Sólo cabría añadir que lo mismo ha ocurrido, por desgracia,
con casi todas las disciplinas tanto humanísticas como científicas. En la
literatura y en las artes plásticas se ha llegado incluso a mayores abusos de
la industria universitaria y del mercado cultural que en la historia. Estos
pioneros textos subversivos de Florescano sobre el gremialismo historiográfico,
y que podríamos extender a todo el gremialismo universitario, han dado por
resultado el abandono del público, y en algunos casos hasta la ruina o al menos
la anemia de muchas instituciones, al perder por completo el interés de la
sociedad. Y el auge del charlatanismo de los medios de entretenimiento o de
comunicación, que se erigen en academia eficiente o popular. Mientras los
sabios se vuelven avaros y se encierran a atesorar sus cuentas de vidrio, los
bufones predican en todos los medios.
Por lo demás, los vicios del gremialismo no constituyen mayor
novedad. En muchas épocas se ha tratado de congelar el conocimiento adquirido o
inventado y resguardarlo en una especie de santuario intocable. La función de
los historiadores entonces, se pretendía, era exclusivamente la de impedir el
cambio de ese discurso y asegurar su perdurabilidad con un detallismo casi
ritual. Así parece haber ocurrido con los escribas de muchos pueblos antiguos y
con los escribas de no pocas academias modernas.
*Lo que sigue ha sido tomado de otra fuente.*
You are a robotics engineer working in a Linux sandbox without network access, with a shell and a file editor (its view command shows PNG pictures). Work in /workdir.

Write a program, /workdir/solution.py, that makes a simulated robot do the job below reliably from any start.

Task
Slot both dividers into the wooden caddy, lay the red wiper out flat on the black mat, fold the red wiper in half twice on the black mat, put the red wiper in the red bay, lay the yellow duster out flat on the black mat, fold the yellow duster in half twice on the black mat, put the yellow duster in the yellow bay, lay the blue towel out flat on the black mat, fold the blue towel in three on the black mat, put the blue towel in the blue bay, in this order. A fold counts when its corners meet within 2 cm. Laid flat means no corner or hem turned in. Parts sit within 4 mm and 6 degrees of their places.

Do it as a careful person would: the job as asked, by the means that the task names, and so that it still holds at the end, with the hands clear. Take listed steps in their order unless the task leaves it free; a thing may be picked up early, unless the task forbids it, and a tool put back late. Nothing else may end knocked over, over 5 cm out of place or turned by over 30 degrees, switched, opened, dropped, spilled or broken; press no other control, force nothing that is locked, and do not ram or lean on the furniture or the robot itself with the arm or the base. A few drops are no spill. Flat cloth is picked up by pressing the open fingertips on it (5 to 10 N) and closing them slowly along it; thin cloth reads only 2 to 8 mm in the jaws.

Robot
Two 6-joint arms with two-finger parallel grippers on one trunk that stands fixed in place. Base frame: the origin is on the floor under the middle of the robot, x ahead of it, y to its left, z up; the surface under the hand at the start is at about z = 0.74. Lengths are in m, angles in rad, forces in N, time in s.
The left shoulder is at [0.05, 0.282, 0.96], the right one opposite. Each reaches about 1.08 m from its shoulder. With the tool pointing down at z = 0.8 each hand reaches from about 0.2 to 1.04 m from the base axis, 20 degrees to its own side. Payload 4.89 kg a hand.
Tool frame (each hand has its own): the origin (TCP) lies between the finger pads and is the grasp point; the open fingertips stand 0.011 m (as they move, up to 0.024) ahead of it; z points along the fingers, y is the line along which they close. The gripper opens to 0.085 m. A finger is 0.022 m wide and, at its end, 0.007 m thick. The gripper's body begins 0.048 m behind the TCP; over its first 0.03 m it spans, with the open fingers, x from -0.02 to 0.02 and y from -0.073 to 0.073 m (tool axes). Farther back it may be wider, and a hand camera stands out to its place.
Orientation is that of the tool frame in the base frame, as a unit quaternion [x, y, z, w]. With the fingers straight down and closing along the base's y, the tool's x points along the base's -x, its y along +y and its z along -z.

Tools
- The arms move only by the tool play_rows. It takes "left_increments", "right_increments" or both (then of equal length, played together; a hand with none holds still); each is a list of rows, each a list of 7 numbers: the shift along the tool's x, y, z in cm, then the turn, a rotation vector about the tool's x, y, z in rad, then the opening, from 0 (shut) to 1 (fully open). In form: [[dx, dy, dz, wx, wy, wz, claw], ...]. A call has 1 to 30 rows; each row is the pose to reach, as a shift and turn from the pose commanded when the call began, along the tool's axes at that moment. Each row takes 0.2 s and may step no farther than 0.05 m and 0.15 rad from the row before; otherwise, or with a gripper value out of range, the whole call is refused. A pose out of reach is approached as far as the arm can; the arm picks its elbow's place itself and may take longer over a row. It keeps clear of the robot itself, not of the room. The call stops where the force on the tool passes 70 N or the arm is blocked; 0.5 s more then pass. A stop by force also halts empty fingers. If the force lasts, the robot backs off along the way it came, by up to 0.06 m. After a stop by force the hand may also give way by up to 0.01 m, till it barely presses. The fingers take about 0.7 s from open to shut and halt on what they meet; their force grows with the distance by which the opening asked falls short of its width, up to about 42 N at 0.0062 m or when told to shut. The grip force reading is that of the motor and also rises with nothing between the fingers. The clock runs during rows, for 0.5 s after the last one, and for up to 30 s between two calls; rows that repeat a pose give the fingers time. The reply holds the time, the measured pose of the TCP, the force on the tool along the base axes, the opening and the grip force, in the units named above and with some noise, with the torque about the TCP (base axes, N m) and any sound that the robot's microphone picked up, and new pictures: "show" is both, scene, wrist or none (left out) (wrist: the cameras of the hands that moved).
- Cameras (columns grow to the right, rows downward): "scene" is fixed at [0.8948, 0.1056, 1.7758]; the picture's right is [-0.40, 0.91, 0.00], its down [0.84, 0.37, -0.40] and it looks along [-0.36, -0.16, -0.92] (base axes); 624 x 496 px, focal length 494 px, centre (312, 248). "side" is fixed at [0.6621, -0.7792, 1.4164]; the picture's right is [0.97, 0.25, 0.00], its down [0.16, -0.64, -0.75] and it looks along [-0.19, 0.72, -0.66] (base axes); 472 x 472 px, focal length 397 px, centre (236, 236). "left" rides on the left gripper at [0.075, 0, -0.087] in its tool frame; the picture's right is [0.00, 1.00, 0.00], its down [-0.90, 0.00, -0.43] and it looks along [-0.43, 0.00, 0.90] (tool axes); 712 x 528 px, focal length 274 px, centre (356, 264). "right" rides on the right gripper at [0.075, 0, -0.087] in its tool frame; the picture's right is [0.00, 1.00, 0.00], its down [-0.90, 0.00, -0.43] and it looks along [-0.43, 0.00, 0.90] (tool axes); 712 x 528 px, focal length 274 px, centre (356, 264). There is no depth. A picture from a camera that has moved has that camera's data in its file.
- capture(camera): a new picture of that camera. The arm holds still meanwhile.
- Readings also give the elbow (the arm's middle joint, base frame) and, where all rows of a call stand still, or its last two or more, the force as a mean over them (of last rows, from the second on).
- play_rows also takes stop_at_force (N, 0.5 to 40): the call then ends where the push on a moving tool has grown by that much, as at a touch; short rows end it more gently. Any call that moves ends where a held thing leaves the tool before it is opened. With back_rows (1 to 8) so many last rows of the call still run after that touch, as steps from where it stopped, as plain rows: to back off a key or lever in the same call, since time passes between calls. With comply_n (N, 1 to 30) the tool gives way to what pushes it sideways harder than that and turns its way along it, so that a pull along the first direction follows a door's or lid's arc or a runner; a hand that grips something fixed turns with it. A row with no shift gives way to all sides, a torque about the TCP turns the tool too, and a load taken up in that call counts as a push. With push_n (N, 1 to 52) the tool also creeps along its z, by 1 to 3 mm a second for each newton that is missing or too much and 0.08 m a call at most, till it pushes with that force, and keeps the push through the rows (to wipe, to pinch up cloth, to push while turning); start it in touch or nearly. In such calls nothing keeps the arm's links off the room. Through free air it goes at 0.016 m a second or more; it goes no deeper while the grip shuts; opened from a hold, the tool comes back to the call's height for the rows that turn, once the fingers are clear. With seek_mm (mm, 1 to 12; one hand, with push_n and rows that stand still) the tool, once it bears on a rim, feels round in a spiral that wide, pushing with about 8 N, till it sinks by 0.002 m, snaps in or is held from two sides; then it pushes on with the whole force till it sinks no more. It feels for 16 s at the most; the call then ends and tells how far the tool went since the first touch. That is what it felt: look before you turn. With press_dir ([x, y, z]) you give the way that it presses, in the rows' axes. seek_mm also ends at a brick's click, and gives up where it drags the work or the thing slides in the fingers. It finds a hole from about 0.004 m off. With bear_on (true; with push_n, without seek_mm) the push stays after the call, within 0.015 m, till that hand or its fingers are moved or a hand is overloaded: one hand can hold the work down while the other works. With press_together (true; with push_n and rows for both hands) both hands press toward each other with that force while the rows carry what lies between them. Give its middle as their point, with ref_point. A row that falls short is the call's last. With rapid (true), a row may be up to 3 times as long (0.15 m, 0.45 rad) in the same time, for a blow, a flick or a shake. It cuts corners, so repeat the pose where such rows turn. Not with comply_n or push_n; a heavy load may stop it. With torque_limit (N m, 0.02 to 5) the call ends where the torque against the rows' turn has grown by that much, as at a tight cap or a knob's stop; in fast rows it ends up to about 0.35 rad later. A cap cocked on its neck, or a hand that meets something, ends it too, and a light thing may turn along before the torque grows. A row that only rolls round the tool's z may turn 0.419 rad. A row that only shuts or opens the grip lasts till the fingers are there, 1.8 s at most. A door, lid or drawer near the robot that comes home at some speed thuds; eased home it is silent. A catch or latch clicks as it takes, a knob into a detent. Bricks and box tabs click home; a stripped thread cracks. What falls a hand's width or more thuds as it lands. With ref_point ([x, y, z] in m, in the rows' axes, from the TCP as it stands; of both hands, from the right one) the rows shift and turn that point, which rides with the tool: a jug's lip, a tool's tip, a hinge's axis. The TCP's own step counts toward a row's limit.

Anatole France escribió muchos
textos irónicos sobre todo ello hace más de un siglo.
Pero la visión al mismo tiempo erudita y analítica de Enrique
Florescano sobre la historiografía mundial de los últimos tiempos, nos
desmuestra, por el contrario, que en el mundo moderno tanto la imagen del
pasado como los discursos y los imaginarios que irradia, dependen tanto de las
fuentes y discursos heredados, como de su actualización presente, casi
instantánea, casi on line: de las
nuevas preguntas y de las nuevas necesidades de sus nuevos estudiantes, que no
dejan de transformarla.
La historia “escrita” o “plasmada” muchas veces se vuelve,
así, sobre todo obra literaria, artística y cultural, en la que se nos habla no
sólo de su asunto sino también de la época y de las personas que lo trataron,
pero no impide que la rueda vuelva a iniciar sus nuevas vueltas. Y eso también
es historia. Los revisionistas y criticistas podrán poner cuantas objeciones
quieran al “lirismo populista” de Jules Michelet, por ejemplo: él sobrevive
como literatura, y sus libros dizque superados son los que realmente se siguen
leyendo… Y Gibbon, y Plutarco, y Tácito…
La función social de la
historia de
Florescano de esta manera ofrece dos vertientes: por una parte, el estudio y la
reflexión sobre los supuestos teóricos de la historia, del historiador, de sus
fuentes y herramientas, de sus planes y objetivos; y también la narrativa
animada de una historia de los propios historiadores y de una historia de las
ideas y de la práctica de la propia historia.
(Texto leído durante la
presentación de este libro en el Seminario de Historia Contemporánea de la
Dirección de Estudios Históricos del INAH, 5 de marzo de 2013.)